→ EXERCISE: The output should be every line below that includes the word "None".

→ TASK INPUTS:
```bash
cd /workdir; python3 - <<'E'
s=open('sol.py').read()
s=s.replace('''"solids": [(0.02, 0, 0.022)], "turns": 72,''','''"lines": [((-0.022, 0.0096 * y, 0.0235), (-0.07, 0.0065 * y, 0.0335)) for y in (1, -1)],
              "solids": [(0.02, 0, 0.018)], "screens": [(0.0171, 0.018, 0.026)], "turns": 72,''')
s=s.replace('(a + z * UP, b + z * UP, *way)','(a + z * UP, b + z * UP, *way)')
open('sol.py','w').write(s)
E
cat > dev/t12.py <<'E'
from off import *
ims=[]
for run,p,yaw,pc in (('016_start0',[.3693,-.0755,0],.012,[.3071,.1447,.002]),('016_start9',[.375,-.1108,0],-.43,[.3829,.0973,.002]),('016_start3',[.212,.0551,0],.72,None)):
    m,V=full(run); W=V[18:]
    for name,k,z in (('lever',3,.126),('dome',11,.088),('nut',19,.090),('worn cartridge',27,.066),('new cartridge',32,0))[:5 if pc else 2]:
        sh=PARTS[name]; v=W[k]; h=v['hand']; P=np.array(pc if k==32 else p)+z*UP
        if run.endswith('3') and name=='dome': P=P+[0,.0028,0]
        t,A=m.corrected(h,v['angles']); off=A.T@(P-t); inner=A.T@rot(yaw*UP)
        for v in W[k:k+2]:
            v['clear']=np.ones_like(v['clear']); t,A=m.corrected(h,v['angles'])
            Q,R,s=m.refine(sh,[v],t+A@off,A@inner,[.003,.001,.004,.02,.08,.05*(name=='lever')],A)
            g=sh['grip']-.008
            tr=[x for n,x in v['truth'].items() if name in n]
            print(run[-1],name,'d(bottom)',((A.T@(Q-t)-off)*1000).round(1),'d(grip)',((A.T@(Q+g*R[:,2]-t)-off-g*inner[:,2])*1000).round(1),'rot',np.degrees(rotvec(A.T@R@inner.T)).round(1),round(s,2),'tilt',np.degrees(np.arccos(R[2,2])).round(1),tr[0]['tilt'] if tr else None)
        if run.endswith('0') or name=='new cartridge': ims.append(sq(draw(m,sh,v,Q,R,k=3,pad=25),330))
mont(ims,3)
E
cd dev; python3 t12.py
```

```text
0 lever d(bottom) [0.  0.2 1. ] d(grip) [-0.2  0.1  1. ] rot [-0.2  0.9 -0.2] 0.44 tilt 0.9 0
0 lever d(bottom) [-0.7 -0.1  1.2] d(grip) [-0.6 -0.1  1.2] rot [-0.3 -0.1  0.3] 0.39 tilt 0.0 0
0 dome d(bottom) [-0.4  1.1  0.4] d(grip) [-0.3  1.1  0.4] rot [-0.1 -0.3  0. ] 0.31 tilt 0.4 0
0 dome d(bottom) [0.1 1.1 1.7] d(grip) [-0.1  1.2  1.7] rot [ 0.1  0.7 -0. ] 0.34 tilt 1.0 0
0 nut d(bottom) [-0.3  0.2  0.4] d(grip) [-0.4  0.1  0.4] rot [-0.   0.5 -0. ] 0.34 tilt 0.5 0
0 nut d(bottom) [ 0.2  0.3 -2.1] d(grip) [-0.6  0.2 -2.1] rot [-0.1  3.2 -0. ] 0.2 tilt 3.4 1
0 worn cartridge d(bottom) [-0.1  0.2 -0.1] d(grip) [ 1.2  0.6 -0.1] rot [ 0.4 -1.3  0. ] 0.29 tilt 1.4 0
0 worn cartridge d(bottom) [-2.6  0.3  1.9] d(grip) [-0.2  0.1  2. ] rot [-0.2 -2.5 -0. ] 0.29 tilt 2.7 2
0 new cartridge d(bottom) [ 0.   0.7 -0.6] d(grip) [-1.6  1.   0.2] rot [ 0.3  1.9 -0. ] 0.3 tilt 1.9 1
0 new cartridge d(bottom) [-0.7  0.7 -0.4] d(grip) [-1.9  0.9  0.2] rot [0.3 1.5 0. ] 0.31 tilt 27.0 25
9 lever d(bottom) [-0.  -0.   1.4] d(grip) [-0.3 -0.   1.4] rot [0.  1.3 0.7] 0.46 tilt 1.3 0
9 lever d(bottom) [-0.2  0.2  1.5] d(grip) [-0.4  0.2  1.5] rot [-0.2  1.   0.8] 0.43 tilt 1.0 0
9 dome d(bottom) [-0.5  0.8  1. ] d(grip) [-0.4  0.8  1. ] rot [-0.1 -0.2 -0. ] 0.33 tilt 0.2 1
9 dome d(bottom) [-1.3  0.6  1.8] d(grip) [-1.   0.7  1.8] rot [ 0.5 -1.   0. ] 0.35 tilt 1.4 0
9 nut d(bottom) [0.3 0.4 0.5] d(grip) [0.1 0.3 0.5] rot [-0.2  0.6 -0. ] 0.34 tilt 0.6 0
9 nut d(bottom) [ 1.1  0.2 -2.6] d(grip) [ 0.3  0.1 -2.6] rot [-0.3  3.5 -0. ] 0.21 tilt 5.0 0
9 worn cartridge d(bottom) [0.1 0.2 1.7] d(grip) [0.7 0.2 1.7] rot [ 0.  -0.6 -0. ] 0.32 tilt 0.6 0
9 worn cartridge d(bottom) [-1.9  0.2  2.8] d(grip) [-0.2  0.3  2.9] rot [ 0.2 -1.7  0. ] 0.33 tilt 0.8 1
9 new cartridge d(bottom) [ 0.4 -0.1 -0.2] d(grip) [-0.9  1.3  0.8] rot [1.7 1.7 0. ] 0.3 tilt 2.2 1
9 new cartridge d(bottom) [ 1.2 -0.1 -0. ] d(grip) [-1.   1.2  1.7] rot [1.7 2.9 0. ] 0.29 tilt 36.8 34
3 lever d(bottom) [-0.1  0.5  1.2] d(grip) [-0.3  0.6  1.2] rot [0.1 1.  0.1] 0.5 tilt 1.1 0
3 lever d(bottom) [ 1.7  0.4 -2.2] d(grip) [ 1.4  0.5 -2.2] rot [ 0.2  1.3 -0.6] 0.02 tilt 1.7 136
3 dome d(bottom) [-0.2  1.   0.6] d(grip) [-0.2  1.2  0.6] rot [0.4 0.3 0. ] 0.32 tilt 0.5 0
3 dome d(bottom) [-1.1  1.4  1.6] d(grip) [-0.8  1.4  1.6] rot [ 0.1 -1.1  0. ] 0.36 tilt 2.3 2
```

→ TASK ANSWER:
for run,p,yaw,pc in (('016_start0',[.3693,-.0755,0],.012,[.3071,.1447,.002]),('016_start9',[.375,-.1108,0],-.43,[.3829,.0973,.002]),('016_start3',[.212,.0551,0],.72,None)):
            print(run[-1],name,'d(bottom)',((A.T@(Q-t)-off)*1000).round(1),'d(grip)',((A.T@(Q+g*R[:,2]-t)-off-g*inner[:,2])*1000).round(1),'rot',np.degrees(rotvec(A.T@R@inner.T)).round(1),round(s,2),'tilt',np.degrees(np.arccos(R[2,2])).round(1),tr[0]['tilt'] if tr else None)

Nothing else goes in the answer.